企業の納税申告には、法人税申告書の作成が必要不可欠です。特に法人税申告書は、多様な書類や添付資料が求められ、その種類や内容は幅広いです。このため、多くの担当者がこの複雑な手続きに苦労していることでしょう。この記事では、経理担当者として押さえておくべき法人税申告書の種類、基本的な作成手順、およびポイントについて詳しく紹介します。
目次
法人税申告書とは?
会計上の利益をもとに法人税の税額を算出するための書類が法人税申告書で、別表1〜18までの項目が含まれています。別表1は「確定申告書」として知られており、残りの別表は詳細な項目を示す「明細書」として扱われるものです。法人の経営状況や規模によって税額が異なるため、計算方法や理由を説明する必要がありますが、この役目を担うのが各項目の詳細を示す「明細書」として機能する法人税申告書です。
法人税申告書の「明細書」の種類
「別表1〜18」という言葉が使われていますが、別表の数は実際には18枚だけではありません。たとえば、別表3には、「3-1」「3-2」「付表」が含まれています。そのため、すべての内容を説明することは複雑になりすぎるため、今回は特に重要な別表1〜7に焦点を当て、その概要と注意点について説明します。
別表1:各事業年度の所得に係る申告書<法人税申告書>
法人が各事業年度において得た所得に関する情報を税務当局に提出するための法人税申告書の中心となる書類です。この申告書は、法人が法人税を申告し、納税義務を果たすために必要です。法人税申告書には、法人の基本情報、所得の算出方法、課税所得額、税金の計算、控除、免除などに関する情報が含まれています。
また、法人が所得を申告する際には、正確かつ適切な情報提供が求められるため、税務アドバイザーや会計士の協力を得ることをおすすめします。税法や会計基準の変更にも注意を払いながら、法人税申告書を準備し、提出することが必要です。
別表2:同族会社の判定に関する明細書
同族会社等の判定に関する詳細な説明を提供する明細書です。法人税法に基づき、同族会社や特定同族会社の基準を適用し、それに該当するかどうかを判断します。同族会社は、発行された株式の50%以上が3つ以下のグループの株主によって所有されている会社を指します。税法では、同族会社に対して特別な扱いがされており、特定同族会社として認定されると、特別な税金が課せられることになります。
別表3:特定同族会社の留保金額に対する税額の計算に関する明細書
「特定同族会社の特別税率の規定」が適用されるのは、別表2「同族会社の判定に関する明細書」で特定同族会社に該当した場合です。特定同族会社は、少数の株主によって支配されています。そのため、株主は経営を自由に操り、納税額を減らすことが可能です。
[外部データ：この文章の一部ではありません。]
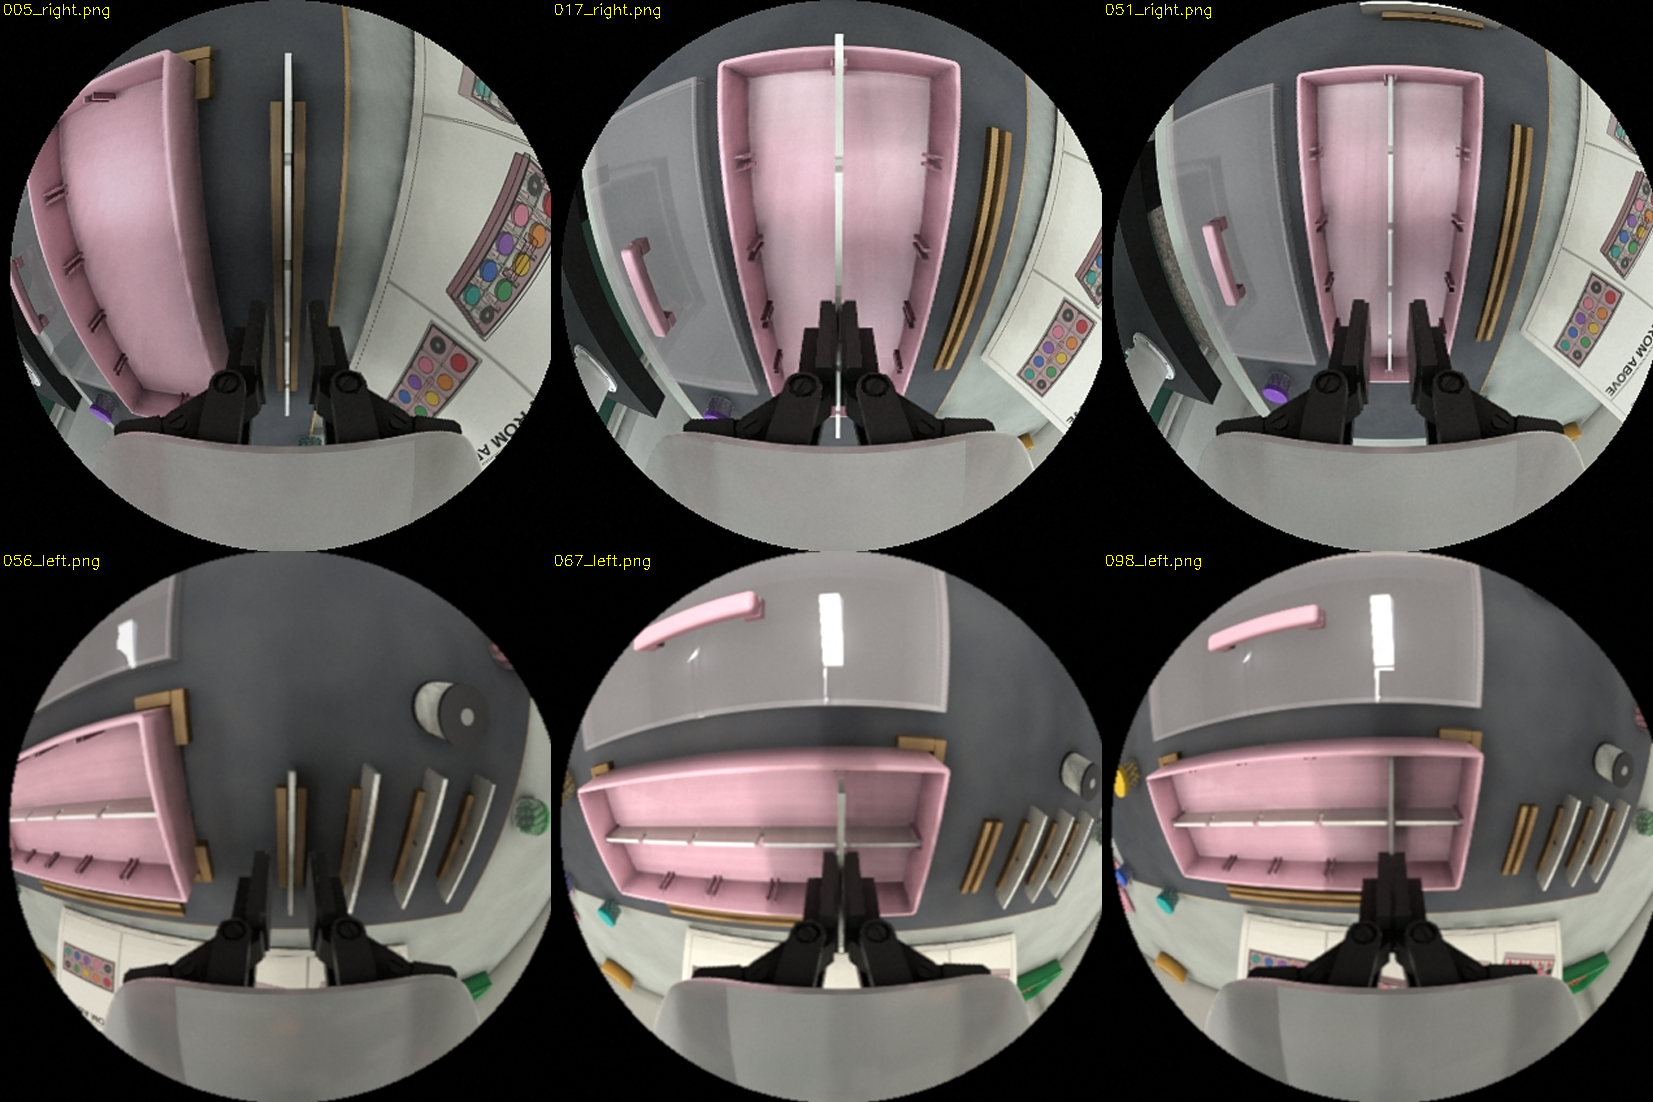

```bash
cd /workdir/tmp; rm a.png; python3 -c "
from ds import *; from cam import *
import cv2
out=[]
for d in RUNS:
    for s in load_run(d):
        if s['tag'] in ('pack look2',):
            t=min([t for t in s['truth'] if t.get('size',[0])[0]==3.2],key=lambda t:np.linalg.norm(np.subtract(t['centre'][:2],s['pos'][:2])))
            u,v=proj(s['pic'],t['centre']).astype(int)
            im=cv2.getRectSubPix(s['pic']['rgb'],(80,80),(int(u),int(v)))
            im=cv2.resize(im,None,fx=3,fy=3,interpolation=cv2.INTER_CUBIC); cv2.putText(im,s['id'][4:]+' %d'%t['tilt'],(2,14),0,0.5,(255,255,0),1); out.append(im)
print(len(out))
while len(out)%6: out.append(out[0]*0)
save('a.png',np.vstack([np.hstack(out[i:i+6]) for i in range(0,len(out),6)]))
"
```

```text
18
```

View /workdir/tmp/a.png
このような理由から、特別な規定が適用されています。
別表4:所得の金額に関する明細書
会社の利益と税務計算で使われる所得は異なるため、損益計算書の利益(損失)をもとに、税務計算で必要な調整を行います。「加算」欄では、会計上収益ではないけれど税務上益金として扱われるもの、または会計上費用ですが税務上損金として扱われないものが対象( 減価償却超過額や役員給与など)です。「減算」欄では、会計上収益ですが税務上益金として扱われないもの、または会計上費用ではありませんが、税務上損金として扱われるものが対象(還付法人税、受取配当金など)です。
これらの調整は、別表1「各事業年度の所得に係る申告書」で行われ、納税計算の基礎となります。
別表5:利益積立金額及び資本金などの計算に関する明細書
この明細書は税務上の貸借対照表の役割を果たします。企業会計の利益と税務計算による所得は、先に記載した「所得の金額に関する明細書」に示されている通り、異なります。したがって、期初の利益積み立し額から当期の所得金額計算における変更を調整するために、期初の利益積み立し金額に「加算」または「減算」の操作を行い、期末の利益積み立し金額を導き出します。
別表6:所得税額の控除に関する明細書
この明細書は、支払いを受ける利子、配当、償還差益などに課税された所得税の税額控除を受ける際の詳細を記載した書類です。
(引用) この明細書は、法人が当期中に支払を受ける利子及び配当等並びに償還差益について課された所得税の額について、法第68条第1項«所得税額の控除»の規定により当期の所得に対する法人税の額からその所得税の額の控除を受ける場合に使用します。 記載の手順 この明細書は、まず、中段の「公社債の利子等、利益の配当及び剰余金の分配又は投資信託及び特定目的信託の収益の分配に係る控除を受ける所得税額の計算」及び「その他に係る控除を受ける所得税額の明細」(「7」以下) を記載し、次に上段の各欄 (「1」から「6」まで) を記載します。 |
別表六(一) 「所得税額の控除及びみなし配当金額の一部の控除に関する明細書」|国税庁
別表7:欠損金又は災害損失金の損金算入に関する明細書
欠損金とは、簡単に言えば、収入から経費や損失を引いた結果がマイナスになるときの税法上の赤字のことです。
この明細書は、次の目的で使われます:
- 青色申告を行った事業年度に欠損金がある場合、その欠損金を次の年度に持ち越すことができます(赤字の繰越し)。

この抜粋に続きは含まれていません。